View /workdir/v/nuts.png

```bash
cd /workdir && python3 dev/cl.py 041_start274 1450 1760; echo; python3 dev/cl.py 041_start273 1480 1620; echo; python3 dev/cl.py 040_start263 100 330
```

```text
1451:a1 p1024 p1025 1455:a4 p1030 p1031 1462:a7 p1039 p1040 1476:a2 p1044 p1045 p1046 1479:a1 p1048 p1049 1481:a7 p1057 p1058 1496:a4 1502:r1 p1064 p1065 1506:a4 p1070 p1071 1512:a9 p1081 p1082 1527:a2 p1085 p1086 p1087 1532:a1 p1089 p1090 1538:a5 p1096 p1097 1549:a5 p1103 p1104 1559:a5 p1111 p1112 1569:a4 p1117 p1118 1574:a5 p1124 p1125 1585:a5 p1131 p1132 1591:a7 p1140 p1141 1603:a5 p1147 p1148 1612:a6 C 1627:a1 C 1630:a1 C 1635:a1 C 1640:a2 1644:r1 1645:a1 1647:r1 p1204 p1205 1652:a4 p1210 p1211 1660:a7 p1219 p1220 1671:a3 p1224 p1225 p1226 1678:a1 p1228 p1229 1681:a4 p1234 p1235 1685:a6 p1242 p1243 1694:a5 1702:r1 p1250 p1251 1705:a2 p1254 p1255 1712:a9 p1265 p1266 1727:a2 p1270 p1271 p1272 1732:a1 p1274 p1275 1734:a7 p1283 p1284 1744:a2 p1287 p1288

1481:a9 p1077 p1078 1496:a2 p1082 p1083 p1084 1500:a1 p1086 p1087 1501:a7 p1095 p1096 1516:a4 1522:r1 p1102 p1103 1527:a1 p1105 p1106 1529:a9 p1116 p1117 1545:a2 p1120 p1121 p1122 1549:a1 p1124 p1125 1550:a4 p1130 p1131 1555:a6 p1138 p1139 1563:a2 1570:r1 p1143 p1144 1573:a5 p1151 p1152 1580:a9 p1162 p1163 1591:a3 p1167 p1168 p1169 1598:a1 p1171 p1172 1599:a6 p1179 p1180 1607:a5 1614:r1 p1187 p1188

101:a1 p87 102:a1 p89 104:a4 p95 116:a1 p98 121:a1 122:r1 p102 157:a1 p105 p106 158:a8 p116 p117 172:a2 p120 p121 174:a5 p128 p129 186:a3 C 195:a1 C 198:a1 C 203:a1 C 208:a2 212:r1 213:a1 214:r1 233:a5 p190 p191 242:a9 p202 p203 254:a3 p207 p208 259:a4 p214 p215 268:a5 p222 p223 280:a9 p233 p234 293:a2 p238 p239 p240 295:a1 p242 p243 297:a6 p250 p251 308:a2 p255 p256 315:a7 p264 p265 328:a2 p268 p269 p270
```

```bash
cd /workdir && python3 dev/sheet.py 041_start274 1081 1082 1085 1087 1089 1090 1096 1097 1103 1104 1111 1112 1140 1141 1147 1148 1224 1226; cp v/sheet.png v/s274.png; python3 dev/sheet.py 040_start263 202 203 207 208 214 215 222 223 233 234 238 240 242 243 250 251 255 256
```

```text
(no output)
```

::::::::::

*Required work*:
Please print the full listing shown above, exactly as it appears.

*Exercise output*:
View /workdir/v/nuts.png

```bash
cd /workdir && python3 dev/cl.py 041_start274 1450 1760; echo; python3 dev/cl.py 041_start273 1480 1620; echo; python3 dev/cl.py 040_start263 100 330
```

```text
1451:a1 p1024 p1025 1455:a4 p1030 p1031 1462:a7 p1039 p1040 1476:a2 p1044 p1045 p1046 1479:a1 p1048 p1049 1481:a7 p1057 p1058 1496:a4 1502:r1 p1064 p1065 1506:a4 p1070 p1071 1512:a9 p1081 p1082 1527:a2 p1085 p1086 p1087 1532:a1 p1089 p1090 1538:a5 p1096 p1097 1549:a5 p1103 p1104 1559:a5 p1111 p1112 1569:a4 p1117 p1118 1574:a5 p1124 p1125 1585:a5 p1131 p1132 1591:a7 p1140 p1141 1603:a5 p1147 p1148 1612:a6 C 1627:a1 C 1630:a1 C 1635:a1 C 1640:a2 1644:r1 1645:a1 1647:r1 p1204 p1205 1652:a4 p1210 p1211 1660:a7 p1219 p1220 1671:a3 p1224 p1225 p1226 1678:a1 p1228 p1229 1681:a4 p1234 p1235 1685:a6 p1242 p1243 1694:a5 1702:r1 p1250 p1251 1705:a2 p1254 p1255 1712:a9 p1265 p1266 1727:a2 p1270 p1271 p1272 1732:a1 p1274 p1275 1734:a7 p1283 p1284 1744:a2 p1287 p1288

1481:a9 p1077 p1078 1496:a2 p1082 p1083 p1084 1500:a1 p1086 p1087 1501:a7 p1095 p1096 1516:a4 1522:r1 p1102 p1103 1527:a1 p1105 p1106 1529:a9 p1116 p1117 1545:a2 p1120 p1121 p1122 1549:a1 p1124 p1125 1550:a4 p1130 p1131 1555:a6 p1138 p1139 1563:a2 1570:r1 p1143 p1144 1573:a5 p1151 p1152 1580:a9 p1162 p1163 1591:a3 p1167 p1168 p1169 1598:a1 p1171 p1172 1599:a6 p1179 p1180 1607:a5 1614:r1 p1187 p1188

101:a1 p87 102:a1 p89 104:a4 p95 116:a1 p98 121:a1 122:r1 p102 157:a1 p105 p106 158:a8 p116 p117 172:a2 p120 p121 174:a5 p128 p129 186:a3 C 195:a1 C 198:a1 C 203:a1 C 208:a2 212:r1 213:a1 214:r1 233:a5 p190 p191 242:a9 p202 p203 254:a3 p207 p208 259:a4 p214 p215 268:a5 p222 p223 280:a9 p233 p234 293:a2 p238 p239 p240 295:a1 p242 p243 297:a6 p250 p251 308:a2 p255 p256 315:a7 p264 p265 328:a2 p268 p269 p270
```

```bash
cd /workdir && python3 dev/sheet.py 041_start274 1081 1082 1085 1087 1089 1090 1096 1097 1103 1104 1111 1112 1140 1141 1147 1148 1224 1226; cp v/sheet.png v/s274.png; python3 dev/sheet.py 040_start263 202 203 207 208 214 215 222 223 233 234 238 240 242 243 250 251 255 256
```

```text
(no output)
```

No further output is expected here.